Agama tradisional Nusantara disebut mengangap bahwa alam sebagai subjek. Artinya, alam seakan-akan mempunyai jiwa, makhluk yang berpribadi dan menempatkan alam sebagai subjek atau “personal”.
Misalnya Suku Toraja memiliki agama tradisional yang percaya bahwa manusia, kerbau, ayam, kapas, hujan, besi, bisa, dan padi sebagai unsur dasar dari alam ini, dibuat dan diturunkan dari langit.
Selain itu, Sumba masih menganut Marapu, dimana mereka percaya bahwa kehidupan di dunia ini hanya sementara dan bahwa setelah akhir zaman mereka akan hidup kekal di dunia roh, yaitu di surga Marapu yang dikenal sebagai Prai Marapu.
Dan masih banyak lagi seperti Kejawen di Jateng dan Jatim, Naurus di Maluku, Parmalim di Sumatera Utara, Kaharingan di Kalimantan dan masih banyak lagi.
Agama Tradisional di Suku Dawan (Timor)
Jauh sebelum kekristenan menguasai tanah Timor, Suku Dawan bukan kaum ateis, Suku Dawan memiliki kepercayaan tersendiri yang disebut sebagai "Halaika". Meminjam istilah penulis Yahudi Philo dari Alexandria, Halaika disebut sebagai agama yang menganut paham Politeisme.

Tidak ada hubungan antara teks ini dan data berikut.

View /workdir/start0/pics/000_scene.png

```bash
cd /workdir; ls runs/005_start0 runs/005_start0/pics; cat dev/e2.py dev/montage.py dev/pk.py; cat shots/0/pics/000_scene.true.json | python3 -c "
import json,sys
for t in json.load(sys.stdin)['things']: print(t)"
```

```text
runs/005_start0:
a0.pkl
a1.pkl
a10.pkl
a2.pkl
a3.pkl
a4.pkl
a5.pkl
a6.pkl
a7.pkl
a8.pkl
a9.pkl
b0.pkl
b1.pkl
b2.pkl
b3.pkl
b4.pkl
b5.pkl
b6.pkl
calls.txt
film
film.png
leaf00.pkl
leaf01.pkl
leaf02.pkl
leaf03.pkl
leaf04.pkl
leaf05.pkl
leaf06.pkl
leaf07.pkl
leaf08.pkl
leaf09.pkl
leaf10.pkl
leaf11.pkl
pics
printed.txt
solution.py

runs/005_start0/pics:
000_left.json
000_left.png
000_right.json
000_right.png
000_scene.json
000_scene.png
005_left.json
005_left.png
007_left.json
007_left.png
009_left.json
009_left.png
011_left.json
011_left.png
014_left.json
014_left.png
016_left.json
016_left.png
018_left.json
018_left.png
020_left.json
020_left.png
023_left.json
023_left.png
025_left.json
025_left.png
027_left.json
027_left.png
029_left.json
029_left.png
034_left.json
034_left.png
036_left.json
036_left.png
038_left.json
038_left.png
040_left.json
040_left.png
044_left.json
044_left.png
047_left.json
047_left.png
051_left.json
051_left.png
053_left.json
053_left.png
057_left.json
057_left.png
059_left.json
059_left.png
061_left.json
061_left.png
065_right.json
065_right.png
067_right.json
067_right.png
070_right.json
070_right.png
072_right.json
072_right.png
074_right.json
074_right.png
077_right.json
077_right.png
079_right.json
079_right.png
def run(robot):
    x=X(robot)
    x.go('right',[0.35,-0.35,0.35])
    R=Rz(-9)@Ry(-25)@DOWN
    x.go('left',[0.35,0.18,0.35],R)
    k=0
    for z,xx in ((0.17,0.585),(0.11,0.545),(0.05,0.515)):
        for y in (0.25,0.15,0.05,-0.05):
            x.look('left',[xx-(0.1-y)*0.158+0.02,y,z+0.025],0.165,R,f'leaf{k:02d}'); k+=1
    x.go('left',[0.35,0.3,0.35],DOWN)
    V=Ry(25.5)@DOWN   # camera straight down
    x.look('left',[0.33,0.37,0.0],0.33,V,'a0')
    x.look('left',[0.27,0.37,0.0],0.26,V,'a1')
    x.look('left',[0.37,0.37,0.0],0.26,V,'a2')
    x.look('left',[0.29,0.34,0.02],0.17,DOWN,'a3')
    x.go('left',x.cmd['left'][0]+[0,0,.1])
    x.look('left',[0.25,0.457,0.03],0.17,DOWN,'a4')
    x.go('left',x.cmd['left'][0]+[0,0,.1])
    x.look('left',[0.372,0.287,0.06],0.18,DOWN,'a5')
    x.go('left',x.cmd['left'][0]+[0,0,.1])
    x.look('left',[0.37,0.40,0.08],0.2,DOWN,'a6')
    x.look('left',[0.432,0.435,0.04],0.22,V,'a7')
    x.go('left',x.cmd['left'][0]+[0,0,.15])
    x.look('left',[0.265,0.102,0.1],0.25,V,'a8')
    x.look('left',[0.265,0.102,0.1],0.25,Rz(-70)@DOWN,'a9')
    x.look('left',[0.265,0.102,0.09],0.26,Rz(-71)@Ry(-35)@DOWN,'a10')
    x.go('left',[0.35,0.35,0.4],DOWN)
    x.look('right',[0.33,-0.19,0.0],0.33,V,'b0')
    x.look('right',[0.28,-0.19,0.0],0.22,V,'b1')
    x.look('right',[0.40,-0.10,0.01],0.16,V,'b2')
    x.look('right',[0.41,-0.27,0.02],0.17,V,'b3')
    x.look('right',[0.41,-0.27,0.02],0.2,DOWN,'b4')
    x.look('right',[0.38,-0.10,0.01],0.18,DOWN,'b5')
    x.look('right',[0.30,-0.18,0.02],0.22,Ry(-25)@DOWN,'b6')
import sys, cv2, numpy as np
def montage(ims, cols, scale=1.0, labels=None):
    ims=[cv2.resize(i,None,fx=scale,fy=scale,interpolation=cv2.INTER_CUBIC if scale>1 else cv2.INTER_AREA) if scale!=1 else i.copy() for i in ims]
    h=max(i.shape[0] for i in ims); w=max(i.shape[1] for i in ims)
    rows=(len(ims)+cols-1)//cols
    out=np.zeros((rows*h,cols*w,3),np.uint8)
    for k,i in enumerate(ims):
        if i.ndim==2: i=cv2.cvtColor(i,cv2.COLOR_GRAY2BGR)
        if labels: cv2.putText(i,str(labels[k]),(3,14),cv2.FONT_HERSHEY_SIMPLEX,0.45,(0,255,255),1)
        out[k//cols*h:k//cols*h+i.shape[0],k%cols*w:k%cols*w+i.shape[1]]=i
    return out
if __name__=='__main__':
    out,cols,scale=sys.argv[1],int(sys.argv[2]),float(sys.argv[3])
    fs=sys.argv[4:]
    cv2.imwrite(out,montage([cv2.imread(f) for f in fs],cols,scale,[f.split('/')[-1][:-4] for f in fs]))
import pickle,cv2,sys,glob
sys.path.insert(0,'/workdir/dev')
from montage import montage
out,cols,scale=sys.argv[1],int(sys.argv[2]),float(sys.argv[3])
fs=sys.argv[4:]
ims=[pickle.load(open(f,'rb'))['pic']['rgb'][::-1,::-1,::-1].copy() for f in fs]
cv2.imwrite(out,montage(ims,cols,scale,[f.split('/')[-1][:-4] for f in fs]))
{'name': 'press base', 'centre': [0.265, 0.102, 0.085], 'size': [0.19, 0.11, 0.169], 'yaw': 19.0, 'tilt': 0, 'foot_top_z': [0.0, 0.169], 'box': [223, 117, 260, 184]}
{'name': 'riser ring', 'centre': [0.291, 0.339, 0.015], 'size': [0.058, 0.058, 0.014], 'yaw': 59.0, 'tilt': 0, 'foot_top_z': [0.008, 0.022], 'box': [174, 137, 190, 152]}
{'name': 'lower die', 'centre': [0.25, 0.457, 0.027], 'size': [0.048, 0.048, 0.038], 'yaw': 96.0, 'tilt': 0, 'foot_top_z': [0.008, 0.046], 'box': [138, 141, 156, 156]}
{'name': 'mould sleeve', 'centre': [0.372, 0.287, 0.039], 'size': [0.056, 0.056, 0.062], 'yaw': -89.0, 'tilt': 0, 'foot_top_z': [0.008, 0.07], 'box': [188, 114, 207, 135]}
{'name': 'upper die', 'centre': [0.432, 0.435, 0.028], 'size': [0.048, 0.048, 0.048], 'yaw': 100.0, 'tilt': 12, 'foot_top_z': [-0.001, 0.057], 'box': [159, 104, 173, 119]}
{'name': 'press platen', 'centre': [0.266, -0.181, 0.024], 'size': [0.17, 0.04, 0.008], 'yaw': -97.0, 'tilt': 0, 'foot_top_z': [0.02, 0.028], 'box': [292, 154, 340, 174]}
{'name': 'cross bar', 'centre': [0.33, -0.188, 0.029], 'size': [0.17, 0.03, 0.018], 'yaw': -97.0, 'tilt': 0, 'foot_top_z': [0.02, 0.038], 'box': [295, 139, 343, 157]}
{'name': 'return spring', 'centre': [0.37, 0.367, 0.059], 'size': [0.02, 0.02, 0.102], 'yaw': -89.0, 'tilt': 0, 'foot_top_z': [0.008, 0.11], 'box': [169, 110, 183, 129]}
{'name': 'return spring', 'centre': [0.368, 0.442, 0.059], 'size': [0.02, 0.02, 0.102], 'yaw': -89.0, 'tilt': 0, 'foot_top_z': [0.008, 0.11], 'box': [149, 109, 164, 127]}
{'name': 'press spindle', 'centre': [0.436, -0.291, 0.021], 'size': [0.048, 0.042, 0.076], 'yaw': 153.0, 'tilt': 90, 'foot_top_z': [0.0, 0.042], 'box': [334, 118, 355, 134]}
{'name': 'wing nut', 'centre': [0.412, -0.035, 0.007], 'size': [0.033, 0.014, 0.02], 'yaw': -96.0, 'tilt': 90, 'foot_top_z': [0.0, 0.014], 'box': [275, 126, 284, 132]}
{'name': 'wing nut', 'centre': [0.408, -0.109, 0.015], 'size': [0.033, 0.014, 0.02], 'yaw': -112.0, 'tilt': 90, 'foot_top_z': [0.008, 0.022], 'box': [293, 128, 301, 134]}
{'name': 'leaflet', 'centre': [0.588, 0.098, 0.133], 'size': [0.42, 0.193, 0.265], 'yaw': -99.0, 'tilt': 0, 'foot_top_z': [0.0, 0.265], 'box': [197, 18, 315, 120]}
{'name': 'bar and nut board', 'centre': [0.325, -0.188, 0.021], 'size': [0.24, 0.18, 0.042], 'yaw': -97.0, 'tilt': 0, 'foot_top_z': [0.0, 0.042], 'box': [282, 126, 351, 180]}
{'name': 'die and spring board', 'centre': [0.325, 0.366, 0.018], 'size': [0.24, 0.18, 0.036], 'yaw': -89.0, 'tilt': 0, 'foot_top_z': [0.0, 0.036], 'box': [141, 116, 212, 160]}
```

Halaika merupakan bentuk kepercayaan Suku Dawan yang mengakui dua Dewa (Tuhan) yaitu Uis Neno dan Uis Pah. "Uis" berasal dari kata "Usif" yang berarti Tuan atau Tuhan, "Neno" berarti Langit dan "Pah" berarti Bumi. Secara harafiah, Uis Neno berarti Tuhan di langit dan Uis Pah berarti Tuhan di bumi.
Uis Neno atau Tuhan di langit dipercaya oleh Suku Dawan sebagai Allah Bapak (Am Usi) yang merupakan penguasa kehidupan (alam baka), menciptakan dan memeliharanya. Hidup dan matinya seorang manusia berada di tangan Uis Neno sekaligus menentukan manusia bisa masuk surga atau neraka berdasarkan perbuatannya di dunia.